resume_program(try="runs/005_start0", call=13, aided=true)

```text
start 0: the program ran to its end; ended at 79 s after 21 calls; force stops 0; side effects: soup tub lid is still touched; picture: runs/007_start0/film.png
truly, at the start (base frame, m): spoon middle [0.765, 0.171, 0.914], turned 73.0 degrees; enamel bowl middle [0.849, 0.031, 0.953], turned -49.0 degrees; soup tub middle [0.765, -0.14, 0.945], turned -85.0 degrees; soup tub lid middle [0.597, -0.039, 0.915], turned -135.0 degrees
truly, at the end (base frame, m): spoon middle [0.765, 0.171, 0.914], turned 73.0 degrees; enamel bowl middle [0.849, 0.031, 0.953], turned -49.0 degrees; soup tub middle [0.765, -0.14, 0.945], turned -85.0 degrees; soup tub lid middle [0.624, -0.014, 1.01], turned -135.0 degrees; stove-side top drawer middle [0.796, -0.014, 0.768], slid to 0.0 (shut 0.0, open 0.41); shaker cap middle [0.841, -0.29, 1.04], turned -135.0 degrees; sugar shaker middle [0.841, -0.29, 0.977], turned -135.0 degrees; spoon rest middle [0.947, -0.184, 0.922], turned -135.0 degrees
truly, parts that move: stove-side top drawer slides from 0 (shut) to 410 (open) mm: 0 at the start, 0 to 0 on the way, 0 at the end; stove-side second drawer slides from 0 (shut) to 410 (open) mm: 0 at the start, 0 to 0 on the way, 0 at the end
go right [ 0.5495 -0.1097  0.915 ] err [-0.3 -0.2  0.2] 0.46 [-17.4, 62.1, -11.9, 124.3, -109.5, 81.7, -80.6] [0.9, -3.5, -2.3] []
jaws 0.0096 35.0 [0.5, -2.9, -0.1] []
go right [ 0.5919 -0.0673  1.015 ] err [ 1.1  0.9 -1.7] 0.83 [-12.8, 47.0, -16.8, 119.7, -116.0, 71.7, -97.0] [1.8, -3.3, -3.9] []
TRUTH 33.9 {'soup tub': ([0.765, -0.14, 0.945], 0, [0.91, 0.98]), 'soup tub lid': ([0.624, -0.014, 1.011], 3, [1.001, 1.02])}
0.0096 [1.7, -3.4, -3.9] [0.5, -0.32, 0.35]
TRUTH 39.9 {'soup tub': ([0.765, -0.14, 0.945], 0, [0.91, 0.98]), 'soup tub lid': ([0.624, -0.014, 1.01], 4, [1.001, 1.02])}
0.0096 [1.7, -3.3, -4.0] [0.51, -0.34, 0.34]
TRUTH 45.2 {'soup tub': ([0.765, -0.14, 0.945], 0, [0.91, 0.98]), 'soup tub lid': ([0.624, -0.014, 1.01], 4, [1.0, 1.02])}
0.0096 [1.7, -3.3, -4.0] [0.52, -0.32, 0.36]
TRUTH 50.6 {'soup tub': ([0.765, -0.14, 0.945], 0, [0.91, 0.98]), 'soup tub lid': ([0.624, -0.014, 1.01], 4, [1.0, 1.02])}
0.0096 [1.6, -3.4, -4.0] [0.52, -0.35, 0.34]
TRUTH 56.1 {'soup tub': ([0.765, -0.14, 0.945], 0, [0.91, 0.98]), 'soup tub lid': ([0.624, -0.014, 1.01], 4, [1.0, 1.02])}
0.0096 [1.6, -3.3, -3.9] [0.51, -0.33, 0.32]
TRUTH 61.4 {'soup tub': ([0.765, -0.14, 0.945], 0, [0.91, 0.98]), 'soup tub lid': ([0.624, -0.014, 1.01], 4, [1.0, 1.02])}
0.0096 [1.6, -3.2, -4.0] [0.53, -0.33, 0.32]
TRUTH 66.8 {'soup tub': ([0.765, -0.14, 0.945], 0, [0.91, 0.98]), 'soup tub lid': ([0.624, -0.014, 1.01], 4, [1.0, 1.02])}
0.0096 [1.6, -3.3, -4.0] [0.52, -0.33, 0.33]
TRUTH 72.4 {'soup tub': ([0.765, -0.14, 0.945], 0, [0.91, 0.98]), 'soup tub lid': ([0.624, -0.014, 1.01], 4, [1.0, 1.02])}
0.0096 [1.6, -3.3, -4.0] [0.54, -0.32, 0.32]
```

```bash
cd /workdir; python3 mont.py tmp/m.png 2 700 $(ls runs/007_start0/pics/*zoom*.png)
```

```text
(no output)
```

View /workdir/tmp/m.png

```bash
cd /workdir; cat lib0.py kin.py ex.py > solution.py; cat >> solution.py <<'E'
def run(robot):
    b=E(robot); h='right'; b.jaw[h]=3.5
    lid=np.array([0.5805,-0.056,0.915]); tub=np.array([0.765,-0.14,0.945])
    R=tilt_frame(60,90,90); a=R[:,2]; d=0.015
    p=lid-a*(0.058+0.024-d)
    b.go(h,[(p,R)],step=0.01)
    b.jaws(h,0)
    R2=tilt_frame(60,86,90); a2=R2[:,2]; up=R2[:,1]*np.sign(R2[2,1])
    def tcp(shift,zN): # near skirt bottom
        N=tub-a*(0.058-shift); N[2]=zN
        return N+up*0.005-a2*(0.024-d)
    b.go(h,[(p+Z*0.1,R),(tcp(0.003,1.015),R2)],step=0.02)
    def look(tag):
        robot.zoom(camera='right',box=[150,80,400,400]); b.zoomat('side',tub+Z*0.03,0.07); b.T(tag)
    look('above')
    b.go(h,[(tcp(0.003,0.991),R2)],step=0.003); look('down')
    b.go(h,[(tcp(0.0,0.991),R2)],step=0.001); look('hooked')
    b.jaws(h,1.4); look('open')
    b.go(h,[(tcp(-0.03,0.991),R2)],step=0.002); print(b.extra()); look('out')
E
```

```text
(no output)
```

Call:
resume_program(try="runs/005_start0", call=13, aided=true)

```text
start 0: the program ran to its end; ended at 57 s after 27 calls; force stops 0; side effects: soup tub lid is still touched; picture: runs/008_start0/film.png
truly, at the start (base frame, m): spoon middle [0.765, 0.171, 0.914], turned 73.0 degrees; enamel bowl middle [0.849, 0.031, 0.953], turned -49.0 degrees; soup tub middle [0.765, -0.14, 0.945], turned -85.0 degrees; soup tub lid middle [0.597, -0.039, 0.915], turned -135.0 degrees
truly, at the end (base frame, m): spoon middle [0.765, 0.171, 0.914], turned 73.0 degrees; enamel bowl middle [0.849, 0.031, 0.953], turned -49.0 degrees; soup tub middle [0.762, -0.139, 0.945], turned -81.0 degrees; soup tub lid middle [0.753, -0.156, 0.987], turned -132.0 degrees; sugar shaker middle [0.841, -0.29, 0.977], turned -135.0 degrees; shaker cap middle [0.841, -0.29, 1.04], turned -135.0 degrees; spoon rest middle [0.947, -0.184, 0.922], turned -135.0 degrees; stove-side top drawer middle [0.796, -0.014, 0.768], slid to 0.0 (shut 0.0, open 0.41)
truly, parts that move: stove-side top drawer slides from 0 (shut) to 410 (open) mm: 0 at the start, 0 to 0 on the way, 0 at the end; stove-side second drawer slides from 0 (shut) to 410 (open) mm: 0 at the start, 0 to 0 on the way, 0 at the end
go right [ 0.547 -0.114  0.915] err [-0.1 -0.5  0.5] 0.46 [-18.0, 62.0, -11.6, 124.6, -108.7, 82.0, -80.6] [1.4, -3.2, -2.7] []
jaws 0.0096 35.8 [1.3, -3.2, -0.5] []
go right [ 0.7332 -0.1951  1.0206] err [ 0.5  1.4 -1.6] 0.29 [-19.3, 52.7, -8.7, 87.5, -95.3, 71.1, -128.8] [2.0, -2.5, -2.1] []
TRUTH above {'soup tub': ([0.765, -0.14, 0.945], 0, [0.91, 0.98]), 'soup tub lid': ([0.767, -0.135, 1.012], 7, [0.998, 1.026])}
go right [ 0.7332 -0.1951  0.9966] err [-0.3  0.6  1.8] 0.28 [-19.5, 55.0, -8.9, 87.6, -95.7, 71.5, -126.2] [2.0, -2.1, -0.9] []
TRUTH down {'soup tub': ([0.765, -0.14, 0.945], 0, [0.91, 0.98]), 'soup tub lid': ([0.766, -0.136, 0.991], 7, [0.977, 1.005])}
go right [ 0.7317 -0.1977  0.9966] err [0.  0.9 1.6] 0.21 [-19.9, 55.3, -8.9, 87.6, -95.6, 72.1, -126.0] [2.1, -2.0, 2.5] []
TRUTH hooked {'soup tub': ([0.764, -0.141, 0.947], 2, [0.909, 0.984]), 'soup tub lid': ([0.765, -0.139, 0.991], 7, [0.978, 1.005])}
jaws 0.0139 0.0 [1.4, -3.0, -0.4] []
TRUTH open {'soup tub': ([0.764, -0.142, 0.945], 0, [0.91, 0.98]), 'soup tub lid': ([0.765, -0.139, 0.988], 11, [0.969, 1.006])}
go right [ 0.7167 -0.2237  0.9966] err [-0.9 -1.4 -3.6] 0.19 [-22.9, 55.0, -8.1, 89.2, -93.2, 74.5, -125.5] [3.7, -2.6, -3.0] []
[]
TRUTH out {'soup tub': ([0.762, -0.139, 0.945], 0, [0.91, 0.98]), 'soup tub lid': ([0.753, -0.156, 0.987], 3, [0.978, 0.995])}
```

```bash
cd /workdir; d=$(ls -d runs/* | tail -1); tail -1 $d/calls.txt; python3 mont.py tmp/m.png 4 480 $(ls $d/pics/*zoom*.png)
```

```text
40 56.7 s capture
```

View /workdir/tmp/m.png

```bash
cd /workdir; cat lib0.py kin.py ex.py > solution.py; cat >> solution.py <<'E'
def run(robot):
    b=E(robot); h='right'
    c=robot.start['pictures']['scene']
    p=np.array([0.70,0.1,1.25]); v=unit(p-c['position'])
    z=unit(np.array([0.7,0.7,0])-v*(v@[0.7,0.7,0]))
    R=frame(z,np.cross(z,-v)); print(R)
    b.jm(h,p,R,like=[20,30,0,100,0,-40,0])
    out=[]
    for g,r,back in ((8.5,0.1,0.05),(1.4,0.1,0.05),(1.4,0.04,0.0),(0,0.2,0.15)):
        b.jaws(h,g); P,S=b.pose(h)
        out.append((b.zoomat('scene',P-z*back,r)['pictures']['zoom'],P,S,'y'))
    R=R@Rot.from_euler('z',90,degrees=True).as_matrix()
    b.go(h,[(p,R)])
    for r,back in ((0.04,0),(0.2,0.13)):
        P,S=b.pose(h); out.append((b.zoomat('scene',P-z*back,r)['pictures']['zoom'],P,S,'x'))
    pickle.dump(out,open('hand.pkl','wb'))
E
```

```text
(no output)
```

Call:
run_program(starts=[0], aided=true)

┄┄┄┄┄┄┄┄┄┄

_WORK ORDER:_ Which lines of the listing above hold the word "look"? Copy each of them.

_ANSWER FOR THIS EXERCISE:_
    def look(tag):
    look('above')
    b.go(h,[(tcp(0.003,0.991),R2)],step=0.003); look('down')
    b.go(h,[(tcp(0.0,0.991),R2)],step=0.001); look('hooked')
    b.jaws(h,1.4); look('open')
    b.go(h,[(tcp(-0.03,0.991),R2)],step=0.002); print(b.extra()); look('out')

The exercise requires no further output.